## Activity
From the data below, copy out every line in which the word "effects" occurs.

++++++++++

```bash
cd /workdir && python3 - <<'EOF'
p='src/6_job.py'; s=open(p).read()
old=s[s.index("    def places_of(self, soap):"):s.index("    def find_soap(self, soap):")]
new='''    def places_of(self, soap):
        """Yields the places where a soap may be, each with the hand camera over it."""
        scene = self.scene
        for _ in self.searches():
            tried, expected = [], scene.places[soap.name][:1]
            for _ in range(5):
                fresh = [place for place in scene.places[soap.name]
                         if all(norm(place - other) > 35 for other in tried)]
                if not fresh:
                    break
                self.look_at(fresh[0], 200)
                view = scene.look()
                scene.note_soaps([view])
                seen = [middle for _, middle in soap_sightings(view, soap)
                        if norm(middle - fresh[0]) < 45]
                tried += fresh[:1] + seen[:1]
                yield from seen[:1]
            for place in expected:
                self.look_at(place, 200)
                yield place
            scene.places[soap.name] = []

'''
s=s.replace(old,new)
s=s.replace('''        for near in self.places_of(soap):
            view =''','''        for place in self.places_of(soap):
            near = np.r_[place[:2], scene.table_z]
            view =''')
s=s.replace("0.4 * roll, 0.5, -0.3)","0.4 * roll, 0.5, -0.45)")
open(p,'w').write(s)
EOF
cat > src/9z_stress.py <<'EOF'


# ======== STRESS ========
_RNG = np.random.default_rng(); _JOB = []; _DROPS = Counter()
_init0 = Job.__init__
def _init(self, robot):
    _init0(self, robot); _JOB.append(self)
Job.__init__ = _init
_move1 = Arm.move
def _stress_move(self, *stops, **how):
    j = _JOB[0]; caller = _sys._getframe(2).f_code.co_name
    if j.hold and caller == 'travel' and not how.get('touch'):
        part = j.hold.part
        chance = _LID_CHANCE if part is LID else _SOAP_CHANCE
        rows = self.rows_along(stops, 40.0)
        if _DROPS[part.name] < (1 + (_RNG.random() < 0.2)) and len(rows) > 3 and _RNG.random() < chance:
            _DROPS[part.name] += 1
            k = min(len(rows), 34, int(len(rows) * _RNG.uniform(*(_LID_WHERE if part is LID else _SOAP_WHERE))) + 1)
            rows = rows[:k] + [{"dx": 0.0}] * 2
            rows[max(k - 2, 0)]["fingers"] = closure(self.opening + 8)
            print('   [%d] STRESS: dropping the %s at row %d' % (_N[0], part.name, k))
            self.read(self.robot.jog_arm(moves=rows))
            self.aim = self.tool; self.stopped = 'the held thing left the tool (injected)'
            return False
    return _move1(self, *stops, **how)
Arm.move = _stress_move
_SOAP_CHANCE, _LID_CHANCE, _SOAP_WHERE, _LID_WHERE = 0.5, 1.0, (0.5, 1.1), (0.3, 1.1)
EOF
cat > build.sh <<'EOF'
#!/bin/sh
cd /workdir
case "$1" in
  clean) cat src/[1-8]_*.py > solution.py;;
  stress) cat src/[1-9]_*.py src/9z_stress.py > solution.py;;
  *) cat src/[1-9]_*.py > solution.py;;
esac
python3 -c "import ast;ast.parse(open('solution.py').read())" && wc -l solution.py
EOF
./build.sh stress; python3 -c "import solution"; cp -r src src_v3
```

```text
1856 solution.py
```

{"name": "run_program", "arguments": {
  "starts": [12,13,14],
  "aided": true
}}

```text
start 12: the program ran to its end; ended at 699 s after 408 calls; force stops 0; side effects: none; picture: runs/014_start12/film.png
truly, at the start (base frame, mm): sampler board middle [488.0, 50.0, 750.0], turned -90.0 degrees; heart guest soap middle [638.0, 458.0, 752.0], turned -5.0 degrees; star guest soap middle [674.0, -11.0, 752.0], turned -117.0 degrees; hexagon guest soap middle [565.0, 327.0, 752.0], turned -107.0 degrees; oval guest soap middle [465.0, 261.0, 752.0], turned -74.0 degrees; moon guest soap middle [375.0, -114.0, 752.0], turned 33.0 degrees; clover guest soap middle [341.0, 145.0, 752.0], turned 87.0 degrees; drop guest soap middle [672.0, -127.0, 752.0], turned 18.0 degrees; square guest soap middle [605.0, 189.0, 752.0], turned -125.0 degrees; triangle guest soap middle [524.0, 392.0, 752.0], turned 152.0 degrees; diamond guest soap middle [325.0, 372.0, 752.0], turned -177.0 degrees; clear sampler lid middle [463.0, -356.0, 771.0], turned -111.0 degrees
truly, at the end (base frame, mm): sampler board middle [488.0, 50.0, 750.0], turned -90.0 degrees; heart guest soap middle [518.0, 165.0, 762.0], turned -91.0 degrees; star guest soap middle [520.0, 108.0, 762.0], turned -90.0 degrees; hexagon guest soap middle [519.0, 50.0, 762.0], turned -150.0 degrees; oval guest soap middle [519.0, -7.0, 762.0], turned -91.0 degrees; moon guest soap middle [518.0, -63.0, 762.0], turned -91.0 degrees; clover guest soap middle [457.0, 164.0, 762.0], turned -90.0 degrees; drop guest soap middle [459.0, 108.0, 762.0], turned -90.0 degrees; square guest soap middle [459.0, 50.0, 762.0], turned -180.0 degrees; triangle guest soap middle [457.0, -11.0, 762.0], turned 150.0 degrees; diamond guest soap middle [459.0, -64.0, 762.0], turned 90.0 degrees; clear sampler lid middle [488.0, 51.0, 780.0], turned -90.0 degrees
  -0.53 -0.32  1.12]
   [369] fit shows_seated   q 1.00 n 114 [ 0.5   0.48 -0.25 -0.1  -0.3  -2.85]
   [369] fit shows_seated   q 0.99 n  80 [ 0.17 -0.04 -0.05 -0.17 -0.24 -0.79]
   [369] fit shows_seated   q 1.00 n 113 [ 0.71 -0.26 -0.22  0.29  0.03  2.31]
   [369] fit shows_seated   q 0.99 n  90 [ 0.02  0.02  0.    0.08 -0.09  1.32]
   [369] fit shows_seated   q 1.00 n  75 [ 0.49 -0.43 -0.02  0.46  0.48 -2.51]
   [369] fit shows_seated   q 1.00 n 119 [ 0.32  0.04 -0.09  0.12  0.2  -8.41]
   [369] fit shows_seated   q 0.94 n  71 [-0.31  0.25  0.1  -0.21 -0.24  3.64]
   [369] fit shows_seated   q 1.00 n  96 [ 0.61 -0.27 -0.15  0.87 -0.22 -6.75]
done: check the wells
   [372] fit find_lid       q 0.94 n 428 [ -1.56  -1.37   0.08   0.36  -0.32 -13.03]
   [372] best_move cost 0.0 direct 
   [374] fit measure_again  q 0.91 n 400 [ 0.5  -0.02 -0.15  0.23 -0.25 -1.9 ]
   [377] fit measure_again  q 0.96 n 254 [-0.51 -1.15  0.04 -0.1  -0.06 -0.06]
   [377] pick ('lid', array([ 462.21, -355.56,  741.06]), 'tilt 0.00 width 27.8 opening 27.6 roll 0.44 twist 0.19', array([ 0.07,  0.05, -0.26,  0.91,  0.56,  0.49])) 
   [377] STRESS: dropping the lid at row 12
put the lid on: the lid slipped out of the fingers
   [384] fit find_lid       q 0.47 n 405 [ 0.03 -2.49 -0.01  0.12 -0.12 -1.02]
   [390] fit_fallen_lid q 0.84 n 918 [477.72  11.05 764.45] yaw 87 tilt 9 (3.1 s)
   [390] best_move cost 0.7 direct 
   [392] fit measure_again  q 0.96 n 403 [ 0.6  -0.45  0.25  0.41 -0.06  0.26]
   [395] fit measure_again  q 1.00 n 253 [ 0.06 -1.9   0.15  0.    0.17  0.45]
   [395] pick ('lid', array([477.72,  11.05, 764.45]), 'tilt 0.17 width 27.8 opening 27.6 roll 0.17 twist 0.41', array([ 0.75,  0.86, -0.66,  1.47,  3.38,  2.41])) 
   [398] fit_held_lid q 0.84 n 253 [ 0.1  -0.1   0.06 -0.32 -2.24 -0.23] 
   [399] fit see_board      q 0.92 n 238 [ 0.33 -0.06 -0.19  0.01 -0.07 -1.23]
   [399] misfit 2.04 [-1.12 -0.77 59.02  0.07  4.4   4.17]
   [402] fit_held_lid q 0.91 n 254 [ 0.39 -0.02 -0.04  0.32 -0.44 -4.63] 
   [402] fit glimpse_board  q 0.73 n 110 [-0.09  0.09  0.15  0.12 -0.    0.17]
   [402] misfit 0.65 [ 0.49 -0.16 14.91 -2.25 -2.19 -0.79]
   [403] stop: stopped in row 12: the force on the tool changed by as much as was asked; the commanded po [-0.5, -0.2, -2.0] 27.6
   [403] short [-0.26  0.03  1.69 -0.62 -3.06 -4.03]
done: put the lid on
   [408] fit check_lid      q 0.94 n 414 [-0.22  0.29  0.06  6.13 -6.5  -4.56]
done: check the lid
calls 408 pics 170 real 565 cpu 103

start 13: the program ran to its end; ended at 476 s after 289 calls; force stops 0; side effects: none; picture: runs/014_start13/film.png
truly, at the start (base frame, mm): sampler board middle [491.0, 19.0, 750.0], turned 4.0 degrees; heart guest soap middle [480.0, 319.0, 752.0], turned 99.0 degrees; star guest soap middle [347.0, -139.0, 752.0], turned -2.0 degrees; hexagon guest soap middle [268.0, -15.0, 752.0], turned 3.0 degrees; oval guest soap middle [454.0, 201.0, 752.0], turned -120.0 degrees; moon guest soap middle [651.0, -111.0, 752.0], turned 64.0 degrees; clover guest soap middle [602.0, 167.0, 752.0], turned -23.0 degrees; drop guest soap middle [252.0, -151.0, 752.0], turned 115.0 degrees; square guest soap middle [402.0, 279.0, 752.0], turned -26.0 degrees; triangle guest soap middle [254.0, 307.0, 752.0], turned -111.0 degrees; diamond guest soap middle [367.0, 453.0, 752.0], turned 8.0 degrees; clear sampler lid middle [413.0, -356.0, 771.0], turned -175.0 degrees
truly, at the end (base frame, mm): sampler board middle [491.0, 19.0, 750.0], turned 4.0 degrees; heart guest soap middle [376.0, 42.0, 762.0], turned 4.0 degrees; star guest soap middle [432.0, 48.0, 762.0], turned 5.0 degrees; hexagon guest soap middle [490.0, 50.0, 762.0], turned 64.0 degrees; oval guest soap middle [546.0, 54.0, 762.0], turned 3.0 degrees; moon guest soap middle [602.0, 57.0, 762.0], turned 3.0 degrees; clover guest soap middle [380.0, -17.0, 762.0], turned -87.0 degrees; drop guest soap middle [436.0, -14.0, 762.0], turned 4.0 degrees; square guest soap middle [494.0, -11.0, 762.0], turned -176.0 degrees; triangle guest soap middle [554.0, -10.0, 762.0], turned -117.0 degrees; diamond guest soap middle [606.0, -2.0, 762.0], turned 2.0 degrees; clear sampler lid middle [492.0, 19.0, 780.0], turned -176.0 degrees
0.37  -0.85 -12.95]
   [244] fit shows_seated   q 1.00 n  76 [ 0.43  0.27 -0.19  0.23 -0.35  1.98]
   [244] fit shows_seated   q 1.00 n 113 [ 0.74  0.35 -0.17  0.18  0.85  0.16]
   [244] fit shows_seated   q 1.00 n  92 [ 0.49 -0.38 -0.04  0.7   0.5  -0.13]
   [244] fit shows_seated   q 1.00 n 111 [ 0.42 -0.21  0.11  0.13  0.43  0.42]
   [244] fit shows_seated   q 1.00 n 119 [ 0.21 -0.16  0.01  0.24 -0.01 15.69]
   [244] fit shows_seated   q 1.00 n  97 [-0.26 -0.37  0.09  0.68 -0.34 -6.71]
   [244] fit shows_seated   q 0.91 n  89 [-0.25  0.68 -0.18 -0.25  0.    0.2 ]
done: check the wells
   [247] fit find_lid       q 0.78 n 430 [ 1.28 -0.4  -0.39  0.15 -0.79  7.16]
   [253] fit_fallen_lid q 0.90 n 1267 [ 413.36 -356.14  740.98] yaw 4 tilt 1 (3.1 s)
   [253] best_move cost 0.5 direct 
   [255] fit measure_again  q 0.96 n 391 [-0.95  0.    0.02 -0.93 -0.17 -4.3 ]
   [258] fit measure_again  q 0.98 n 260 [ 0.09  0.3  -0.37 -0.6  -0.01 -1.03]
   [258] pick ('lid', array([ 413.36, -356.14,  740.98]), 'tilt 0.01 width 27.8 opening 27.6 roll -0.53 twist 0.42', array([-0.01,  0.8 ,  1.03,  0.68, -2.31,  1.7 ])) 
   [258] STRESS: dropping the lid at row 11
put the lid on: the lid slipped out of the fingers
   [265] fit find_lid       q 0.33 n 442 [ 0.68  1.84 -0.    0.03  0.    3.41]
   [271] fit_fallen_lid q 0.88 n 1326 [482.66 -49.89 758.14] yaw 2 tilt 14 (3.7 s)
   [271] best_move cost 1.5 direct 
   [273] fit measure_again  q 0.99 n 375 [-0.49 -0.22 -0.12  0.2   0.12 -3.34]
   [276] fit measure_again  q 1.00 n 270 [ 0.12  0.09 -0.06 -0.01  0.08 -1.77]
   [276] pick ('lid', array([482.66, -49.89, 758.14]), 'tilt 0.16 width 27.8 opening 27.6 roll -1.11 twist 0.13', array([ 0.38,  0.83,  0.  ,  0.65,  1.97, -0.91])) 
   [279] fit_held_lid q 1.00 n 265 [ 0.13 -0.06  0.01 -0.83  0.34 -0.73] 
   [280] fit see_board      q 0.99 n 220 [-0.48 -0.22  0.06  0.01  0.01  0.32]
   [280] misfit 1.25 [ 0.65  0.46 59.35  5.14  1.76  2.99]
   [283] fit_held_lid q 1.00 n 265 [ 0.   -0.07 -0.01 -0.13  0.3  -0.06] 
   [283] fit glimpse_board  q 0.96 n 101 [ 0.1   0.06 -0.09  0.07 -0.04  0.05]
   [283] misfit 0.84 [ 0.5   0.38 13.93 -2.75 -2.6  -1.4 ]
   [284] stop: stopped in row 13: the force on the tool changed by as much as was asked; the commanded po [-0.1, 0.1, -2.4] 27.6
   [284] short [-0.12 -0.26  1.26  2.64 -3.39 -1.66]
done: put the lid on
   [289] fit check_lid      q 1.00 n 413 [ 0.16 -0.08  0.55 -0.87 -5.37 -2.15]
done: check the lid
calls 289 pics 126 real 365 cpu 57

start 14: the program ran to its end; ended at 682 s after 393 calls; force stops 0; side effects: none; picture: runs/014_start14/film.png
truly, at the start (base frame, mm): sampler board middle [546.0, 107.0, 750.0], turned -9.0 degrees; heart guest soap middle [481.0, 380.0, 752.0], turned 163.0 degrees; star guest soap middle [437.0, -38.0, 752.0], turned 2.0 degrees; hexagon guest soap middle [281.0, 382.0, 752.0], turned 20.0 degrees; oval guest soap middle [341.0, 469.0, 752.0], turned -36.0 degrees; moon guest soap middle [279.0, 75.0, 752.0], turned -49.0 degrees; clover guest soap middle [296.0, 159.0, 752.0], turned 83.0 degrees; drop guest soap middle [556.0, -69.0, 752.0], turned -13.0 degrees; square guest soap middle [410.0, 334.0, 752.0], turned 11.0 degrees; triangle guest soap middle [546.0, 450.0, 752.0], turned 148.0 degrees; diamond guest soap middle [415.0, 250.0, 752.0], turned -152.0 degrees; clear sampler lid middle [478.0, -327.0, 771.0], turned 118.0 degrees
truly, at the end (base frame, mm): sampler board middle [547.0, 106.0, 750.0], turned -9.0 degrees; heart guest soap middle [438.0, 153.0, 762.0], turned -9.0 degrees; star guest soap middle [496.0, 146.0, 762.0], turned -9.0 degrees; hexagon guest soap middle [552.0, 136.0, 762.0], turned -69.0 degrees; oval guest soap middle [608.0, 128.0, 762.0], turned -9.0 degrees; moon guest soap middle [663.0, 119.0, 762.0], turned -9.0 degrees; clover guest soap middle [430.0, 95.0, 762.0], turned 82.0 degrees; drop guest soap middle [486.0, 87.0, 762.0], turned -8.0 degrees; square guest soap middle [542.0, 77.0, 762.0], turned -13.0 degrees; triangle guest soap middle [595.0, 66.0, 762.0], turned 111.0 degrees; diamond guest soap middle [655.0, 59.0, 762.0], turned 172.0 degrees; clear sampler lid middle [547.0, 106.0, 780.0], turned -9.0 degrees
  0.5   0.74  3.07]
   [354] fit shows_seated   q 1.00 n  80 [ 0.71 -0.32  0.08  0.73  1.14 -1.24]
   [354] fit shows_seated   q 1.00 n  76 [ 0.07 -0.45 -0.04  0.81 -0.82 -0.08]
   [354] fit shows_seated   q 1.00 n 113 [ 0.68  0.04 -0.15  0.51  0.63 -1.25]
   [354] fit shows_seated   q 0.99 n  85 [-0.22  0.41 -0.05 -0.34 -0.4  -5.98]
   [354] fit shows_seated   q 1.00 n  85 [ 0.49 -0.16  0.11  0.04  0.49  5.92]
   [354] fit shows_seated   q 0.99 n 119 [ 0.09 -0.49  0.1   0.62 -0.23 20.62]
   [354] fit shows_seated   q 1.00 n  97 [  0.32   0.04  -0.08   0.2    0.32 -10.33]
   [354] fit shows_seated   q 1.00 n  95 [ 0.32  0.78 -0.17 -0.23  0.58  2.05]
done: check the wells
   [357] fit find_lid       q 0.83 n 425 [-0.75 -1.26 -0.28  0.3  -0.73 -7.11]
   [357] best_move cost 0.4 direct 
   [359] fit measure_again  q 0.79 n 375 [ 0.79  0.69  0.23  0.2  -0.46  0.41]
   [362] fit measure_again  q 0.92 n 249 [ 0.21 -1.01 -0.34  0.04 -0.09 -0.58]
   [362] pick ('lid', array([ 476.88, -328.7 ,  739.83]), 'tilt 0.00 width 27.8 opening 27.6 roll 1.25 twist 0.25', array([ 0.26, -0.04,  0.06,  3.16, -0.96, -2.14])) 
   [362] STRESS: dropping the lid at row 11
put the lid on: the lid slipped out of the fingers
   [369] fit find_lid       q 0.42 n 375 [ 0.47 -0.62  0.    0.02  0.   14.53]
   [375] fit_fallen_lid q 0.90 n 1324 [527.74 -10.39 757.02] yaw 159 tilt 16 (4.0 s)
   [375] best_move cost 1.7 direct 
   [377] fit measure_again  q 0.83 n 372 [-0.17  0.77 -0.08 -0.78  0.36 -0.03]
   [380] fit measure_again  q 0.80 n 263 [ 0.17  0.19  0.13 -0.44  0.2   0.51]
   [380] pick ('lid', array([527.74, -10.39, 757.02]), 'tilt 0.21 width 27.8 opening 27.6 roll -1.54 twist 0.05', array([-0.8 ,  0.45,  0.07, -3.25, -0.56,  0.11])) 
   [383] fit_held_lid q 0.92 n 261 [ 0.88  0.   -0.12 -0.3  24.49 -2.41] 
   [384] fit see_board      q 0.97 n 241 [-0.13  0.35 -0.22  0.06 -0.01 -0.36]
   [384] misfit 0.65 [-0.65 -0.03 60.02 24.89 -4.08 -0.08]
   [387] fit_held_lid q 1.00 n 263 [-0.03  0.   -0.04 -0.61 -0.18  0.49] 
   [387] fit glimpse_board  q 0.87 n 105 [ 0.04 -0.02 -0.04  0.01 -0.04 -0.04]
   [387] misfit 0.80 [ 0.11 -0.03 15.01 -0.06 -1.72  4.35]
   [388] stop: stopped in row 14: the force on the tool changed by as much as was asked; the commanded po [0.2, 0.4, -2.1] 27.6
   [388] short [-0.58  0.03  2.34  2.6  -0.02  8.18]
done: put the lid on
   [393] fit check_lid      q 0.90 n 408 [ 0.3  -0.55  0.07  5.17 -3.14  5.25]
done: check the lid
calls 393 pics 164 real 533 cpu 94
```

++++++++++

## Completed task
start 12: the program ran to its end; ended at 699 s after 408 calls; force stops 0; side effects: none; picture: runs/014_start12/film.png
start 13: the program ran to its end; ended at 476 s after 289 calls; force stops 0; side effects: none; picture: runs/014_start13/film.png
start 14: the program ran to its end; ended at 682 s after 393 calls; force stops 0; side effects: none; picture: runs/014_start14/film.png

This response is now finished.